UK universities chief pushes back against fees and pay critics

Thousands of students and academics take part in a national protest against tuition fees last winter.
Thousands of students and academics take part in a national protest against tuition fees last winter. Photograph: Alamy

Critics of British universities including Andrew Adonis are peddling “misinformation, muddled argument and even a little malicious intent,” according to the head of a group representing UK vice-chancellors.

Alistair Jarvis, the newly appointed chief executive of Universities UK, did not name the former education minister directly but his call for institutions to fight back follows a summer of criticism from Lord Adonis in the media.

“In the UK, it seems to be open season on universities. Whether it is attacks on the value of a degree, problems with the tuition fees system, senior staff being overpaid, or problems with international students: universities are this summer’s scapegoat of choice,” Jarvis said.

“Whether it is open season or silly season, it has attracted the attention of some prominent commentators, who have taken time out from their summer breaks to catalogue the litany of failings in our university sector.”

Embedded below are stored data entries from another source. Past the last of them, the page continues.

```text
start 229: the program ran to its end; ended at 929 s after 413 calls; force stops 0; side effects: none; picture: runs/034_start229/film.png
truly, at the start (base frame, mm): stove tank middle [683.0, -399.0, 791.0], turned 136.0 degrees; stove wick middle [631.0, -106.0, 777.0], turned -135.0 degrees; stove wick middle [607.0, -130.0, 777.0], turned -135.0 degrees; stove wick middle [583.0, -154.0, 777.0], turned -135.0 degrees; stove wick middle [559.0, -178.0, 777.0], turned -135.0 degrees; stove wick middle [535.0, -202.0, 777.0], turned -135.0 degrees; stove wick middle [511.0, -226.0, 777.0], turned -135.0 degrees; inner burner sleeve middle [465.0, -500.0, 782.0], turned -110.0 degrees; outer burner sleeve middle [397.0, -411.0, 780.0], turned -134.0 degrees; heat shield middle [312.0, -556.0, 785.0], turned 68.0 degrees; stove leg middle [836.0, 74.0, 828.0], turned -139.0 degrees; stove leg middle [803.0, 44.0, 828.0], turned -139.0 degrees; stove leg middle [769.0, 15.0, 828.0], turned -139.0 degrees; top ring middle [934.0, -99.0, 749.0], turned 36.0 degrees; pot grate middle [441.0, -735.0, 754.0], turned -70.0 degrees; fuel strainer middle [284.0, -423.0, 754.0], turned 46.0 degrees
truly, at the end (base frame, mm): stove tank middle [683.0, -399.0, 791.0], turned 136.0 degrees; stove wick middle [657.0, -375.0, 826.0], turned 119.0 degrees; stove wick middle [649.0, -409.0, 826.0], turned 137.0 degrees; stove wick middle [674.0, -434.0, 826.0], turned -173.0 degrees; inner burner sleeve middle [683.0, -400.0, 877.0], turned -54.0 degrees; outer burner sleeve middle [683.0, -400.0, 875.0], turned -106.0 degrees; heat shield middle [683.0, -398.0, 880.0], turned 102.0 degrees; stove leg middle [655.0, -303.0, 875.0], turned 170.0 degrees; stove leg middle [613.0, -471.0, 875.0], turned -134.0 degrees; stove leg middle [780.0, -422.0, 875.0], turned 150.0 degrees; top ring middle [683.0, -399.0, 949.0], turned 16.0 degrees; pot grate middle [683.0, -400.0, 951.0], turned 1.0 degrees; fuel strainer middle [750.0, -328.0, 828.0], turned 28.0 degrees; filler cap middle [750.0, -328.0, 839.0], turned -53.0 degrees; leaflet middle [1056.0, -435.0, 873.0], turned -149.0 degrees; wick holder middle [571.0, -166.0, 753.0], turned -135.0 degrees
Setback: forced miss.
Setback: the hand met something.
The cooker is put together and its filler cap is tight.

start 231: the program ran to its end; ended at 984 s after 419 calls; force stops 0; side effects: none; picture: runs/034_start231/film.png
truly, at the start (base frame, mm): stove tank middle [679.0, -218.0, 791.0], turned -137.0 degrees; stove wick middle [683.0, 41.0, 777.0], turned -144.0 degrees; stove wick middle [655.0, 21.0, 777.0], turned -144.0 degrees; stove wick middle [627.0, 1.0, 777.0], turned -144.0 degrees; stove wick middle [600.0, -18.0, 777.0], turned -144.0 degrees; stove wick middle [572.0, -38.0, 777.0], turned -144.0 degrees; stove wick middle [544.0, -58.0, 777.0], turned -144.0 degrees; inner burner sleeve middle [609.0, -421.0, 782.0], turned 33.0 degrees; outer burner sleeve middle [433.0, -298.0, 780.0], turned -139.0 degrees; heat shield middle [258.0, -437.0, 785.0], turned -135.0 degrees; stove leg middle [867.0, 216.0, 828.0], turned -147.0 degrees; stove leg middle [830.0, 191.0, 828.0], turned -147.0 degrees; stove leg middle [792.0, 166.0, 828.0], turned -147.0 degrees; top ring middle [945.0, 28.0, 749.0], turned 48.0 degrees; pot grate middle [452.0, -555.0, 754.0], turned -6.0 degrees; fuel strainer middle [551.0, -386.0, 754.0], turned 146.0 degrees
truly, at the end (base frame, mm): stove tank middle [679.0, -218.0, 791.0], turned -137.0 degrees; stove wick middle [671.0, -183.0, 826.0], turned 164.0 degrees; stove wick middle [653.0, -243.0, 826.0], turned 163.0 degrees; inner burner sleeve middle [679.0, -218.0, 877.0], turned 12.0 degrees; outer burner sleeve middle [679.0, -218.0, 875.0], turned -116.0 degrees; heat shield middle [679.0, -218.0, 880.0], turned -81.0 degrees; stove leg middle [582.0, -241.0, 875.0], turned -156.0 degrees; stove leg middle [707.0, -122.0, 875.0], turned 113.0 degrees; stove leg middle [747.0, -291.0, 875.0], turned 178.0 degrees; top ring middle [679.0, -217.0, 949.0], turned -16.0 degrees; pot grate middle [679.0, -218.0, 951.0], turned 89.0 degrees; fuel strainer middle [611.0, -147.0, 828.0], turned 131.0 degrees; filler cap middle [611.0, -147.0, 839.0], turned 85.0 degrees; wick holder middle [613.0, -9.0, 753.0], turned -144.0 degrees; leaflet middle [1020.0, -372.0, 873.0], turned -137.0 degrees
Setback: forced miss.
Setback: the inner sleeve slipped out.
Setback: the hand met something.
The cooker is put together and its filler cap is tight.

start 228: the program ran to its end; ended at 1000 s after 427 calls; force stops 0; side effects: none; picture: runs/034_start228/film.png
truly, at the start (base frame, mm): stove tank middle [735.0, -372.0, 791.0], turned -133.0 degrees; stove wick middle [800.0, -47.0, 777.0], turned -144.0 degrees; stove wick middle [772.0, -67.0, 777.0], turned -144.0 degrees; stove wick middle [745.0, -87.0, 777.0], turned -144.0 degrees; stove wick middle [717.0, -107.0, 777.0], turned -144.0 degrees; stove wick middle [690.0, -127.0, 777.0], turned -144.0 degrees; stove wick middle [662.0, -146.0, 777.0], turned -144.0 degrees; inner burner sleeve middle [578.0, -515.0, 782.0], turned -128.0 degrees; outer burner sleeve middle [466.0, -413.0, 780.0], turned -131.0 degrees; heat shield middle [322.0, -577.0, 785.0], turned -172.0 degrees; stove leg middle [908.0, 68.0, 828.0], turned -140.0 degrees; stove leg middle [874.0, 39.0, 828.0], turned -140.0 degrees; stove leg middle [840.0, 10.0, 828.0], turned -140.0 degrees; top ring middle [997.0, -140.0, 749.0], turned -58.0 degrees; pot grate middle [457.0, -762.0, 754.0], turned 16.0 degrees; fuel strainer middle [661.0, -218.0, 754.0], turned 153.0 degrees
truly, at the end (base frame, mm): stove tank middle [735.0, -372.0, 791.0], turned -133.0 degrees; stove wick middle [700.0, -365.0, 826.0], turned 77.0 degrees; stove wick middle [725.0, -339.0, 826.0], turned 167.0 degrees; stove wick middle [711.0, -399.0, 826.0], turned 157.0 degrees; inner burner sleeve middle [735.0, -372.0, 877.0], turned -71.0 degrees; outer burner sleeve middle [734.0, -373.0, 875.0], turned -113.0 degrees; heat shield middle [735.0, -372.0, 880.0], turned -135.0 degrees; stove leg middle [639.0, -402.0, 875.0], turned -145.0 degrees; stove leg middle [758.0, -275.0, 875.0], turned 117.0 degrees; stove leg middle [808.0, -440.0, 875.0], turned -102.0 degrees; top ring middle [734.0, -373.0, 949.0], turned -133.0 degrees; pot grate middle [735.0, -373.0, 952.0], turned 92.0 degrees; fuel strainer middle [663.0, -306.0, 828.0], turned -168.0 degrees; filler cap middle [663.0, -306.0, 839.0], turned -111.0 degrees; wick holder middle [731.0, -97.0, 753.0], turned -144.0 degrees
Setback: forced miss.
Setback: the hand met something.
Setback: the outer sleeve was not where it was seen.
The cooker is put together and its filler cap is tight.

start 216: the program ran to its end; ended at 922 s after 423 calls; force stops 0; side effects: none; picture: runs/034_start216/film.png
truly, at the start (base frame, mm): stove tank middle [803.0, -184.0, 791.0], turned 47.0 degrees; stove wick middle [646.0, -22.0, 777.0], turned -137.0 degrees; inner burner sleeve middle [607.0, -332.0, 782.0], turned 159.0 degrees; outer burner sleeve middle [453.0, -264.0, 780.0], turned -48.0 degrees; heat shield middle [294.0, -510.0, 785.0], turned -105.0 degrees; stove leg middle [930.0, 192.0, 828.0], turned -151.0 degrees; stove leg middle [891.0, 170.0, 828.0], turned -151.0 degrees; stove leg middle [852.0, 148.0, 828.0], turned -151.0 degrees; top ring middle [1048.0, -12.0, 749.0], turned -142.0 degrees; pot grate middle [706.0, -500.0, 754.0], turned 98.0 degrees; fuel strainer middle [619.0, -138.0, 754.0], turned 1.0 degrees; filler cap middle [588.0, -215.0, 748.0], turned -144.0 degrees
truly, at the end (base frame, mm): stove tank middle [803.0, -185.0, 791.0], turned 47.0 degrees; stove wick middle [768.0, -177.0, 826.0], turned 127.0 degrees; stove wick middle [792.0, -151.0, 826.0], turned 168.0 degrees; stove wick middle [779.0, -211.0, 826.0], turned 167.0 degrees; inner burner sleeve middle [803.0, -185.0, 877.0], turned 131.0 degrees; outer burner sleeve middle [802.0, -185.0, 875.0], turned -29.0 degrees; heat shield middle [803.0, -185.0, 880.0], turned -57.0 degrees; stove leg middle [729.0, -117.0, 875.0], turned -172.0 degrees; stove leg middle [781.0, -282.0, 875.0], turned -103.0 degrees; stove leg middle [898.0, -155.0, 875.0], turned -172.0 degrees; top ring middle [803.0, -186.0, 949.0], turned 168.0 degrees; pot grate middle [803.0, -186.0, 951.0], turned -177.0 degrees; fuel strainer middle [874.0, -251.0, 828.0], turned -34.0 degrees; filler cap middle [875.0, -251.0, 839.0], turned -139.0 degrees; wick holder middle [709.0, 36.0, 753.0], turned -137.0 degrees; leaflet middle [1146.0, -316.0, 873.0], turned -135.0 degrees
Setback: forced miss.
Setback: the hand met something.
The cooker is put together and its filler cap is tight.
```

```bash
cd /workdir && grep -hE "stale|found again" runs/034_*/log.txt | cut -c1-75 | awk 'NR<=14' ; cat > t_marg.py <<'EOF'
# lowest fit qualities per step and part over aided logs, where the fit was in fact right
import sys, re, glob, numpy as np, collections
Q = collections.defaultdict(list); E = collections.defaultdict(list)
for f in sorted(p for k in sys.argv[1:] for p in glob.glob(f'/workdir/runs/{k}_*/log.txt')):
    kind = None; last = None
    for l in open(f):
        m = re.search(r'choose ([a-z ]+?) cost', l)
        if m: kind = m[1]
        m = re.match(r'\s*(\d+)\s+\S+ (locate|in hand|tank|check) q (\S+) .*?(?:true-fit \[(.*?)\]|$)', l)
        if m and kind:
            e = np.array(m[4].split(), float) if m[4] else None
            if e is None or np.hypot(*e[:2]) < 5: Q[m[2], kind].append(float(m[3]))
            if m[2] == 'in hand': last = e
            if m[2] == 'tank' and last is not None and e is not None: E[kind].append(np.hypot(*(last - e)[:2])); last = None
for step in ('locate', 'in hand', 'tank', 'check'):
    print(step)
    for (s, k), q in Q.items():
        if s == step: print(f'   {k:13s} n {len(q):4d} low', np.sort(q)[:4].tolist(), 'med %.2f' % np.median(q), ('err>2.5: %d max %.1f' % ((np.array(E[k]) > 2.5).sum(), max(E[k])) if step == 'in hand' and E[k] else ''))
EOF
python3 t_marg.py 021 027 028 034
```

Although Jarvis didn’t name Adonis, the speech was a push back against recent criticisms by the Labour peer, who has conducted a high-profile campaign using social and traditional media about rising tuition fees, student debt and vice-chancellors’ pay.

“While universities should certainly be scrutinised and held to account, much of this criticism has been based on little in the way of evidence or context. Indeed, some attacks have lacked any factual accuracy at all,” Jarvis told a conference in Birmingham. “We’ve seen a post-truth summer of misinformation, muddled argument and even a little malicious intent.”

Adonis dismissed Jarvis’s speech as being without substance. “If they were really ‘fighting back’ we would see some fee and VC pay cuts,” he said.

Jarvis’s speech followed an unusual to-and-fro with Adonis over Twitter last week, with the former publicly knocking back the latter’s claim to be speaking to the Universities UK annual conference next month.

Adonis received a more civil rebuke from the Higher Education Funding Council of England (Hefce), which he had urged to clamp down on VC pay. “Neither Hefce nor the Charity Commission is legally empowered to set salary levels for vice-chancellors or other senior executive staff,” the council’s chief executive, Madeleine Atkin, wrote in a blog.

In his Birmingham speech, Jarvis claimed universities improved life chances for students and delivered benefits for society as a whole. “Universities train the people that every community relies upon – our teachers, our doctors, our engineers, innovators and wealth-creators. Currently at UK universities, 63,000 nurses, 62,000 doctors and dentists, and 75,000 teachers are being trained,” Jarvis said.

Jarvis argued that despite its rising cost, a university degree still led to substantial benefits and a graduate premium in earnings, as well as transforming lives for those from disadvantaged backgrounds. “A university education has also been shown to be a good route to health and happiness. Studies show that on average, graduates enjoy better health, wellbeing and life satisfaction,” Jarvis said.